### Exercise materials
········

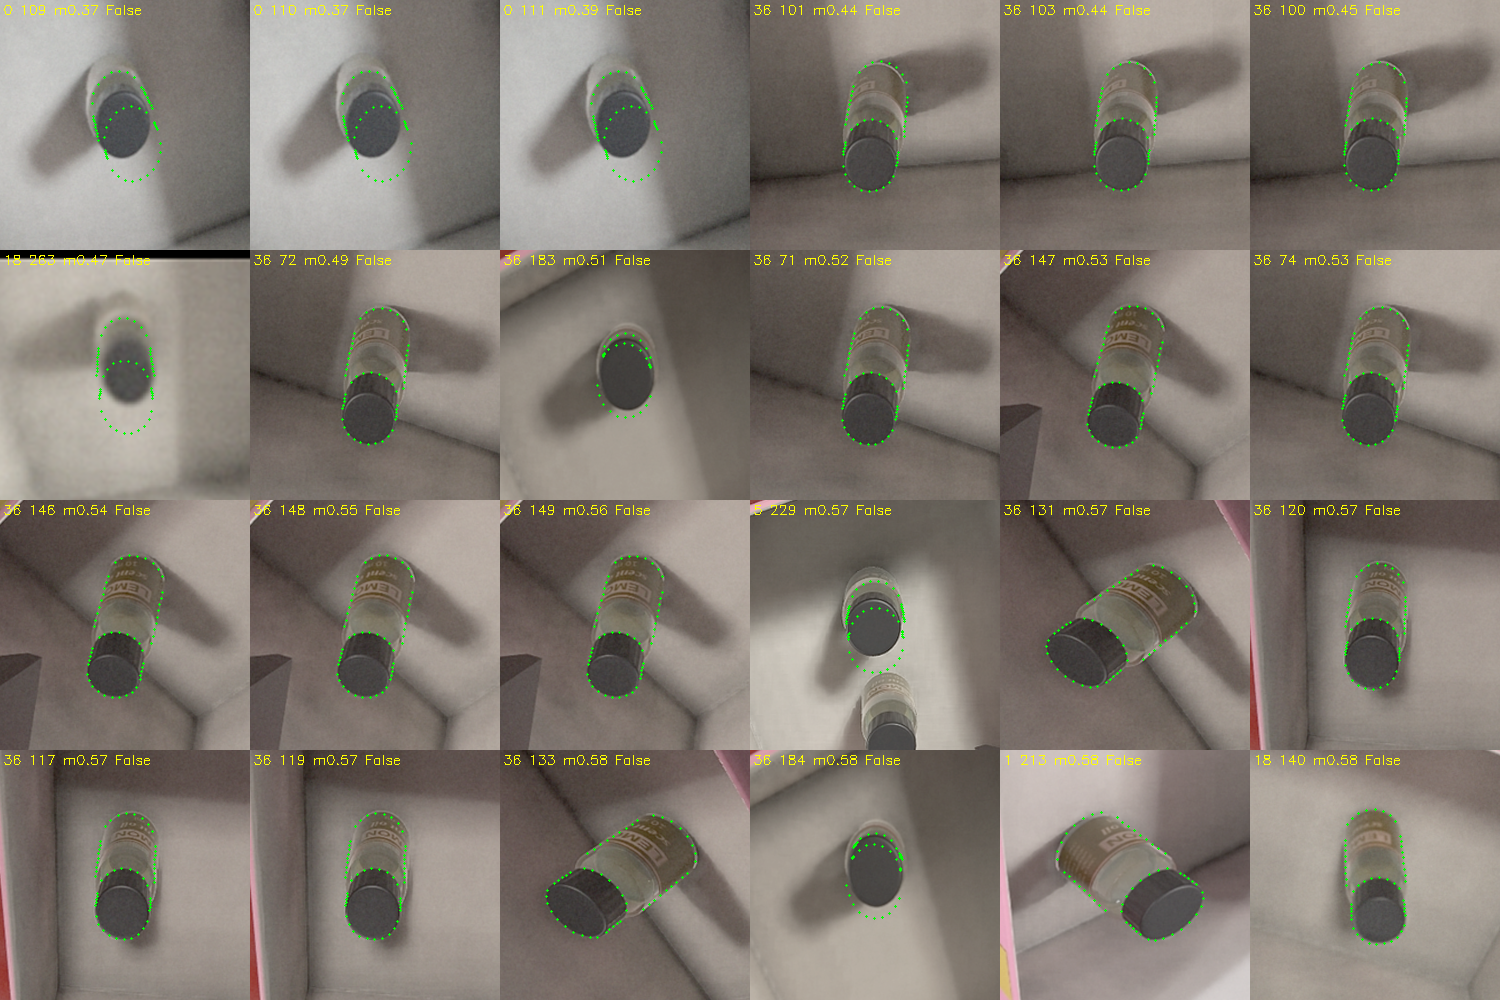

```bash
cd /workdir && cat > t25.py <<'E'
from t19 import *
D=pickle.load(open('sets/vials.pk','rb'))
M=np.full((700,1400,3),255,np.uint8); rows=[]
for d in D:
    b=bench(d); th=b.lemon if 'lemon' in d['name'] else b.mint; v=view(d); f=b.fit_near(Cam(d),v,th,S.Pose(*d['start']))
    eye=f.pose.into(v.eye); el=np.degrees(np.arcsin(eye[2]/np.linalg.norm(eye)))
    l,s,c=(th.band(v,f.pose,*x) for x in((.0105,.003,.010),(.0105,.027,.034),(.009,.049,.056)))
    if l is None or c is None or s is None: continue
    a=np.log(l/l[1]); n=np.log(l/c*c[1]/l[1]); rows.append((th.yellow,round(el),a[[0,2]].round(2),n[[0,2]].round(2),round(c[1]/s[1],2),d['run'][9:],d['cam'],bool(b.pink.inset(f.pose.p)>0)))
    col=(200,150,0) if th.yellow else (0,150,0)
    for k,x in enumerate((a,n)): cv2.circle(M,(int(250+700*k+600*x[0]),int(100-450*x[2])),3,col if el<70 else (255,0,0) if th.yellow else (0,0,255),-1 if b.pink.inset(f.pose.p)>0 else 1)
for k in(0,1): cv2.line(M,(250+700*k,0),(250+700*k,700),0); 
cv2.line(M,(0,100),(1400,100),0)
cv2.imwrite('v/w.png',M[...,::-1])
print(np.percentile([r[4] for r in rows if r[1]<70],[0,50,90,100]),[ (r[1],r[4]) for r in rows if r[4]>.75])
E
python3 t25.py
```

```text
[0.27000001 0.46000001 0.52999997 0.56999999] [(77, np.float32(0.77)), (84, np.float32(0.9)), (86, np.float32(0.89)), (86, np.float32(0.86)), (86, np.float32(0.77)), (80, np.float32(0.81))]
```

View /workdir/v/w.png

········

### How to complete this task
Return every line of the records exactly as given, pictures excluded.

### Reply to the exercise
```bash
cd /workdir && cat > t25.py <<'E'
from t19 import *
D=pickle.load(open('sets/vials.pk','rb'))
M=np.full((700,1400,3),255,np.uint8); rows=[]
for d in D:
    b=bench(d); th=b.lemon if 'lemon' in d['name'] else b.mint; v=view(d); f=b.fit_near(Cam(d),v,th,S.Pose(*d['start']))
    eye=f.pose.into(v.eye); el=np.degrees(np.arcsin(eye[2]/np.linalg.norm(eye)))
    l,s,c=(th.band(v,f.pose,*x) for x in((.0105,.003,.010),(.0105,.027,.034),(.009,.049,.056)))
    if l is None or c is None or s is None: continue
    a=np.log(l/l[1]); n=np.log(l/c*c[1]/l[1]); rows.append((th.yellow,round(el),a[[0,2]].round(2),n[[0,2]].round(2),round(c[1]/s[1],2),d['run'][9:],d['cam'],bool(b.pink.inset(f.pose.p)>0)))
    col=(200,150,0) if th.yellow else (0,150,0)
    for k,x in enumerate((a,n)): cv2.circle(M,(int(250+700*k+600*x[0]),int(100-450*x[2])),3,col if el<70 else (255,0,0) if th.yellow else (0,0,255),-1 if b.pink.inset(f.pose.p)>0 else 1)
for k in(0,1): cv2.line(M,(250+700*k,0),(250+700*k,700),0); 
cv2.line(M,(0,100),(1400,100),0)
cv2.imwrite('v/w.png',M[...,::-1])
print(np.percentile([r[4] for r in rows if r[1]<70],[0,50,90,100]),[ (r[1],r[4]) for r in rows if r[4]>.75])
E
python3 t25.py
```

```text
[0.27000001 0.46000001 0.52999997 0.56999999] [(77, np.float32(0.77)), (84, np.float32(0.9)), (86, np.float32(0.89)), (86, np.float32(0.86)), (86, np.float32(0.77)), (80, np.float32(0.81))]
```

View /workdir/v/w.png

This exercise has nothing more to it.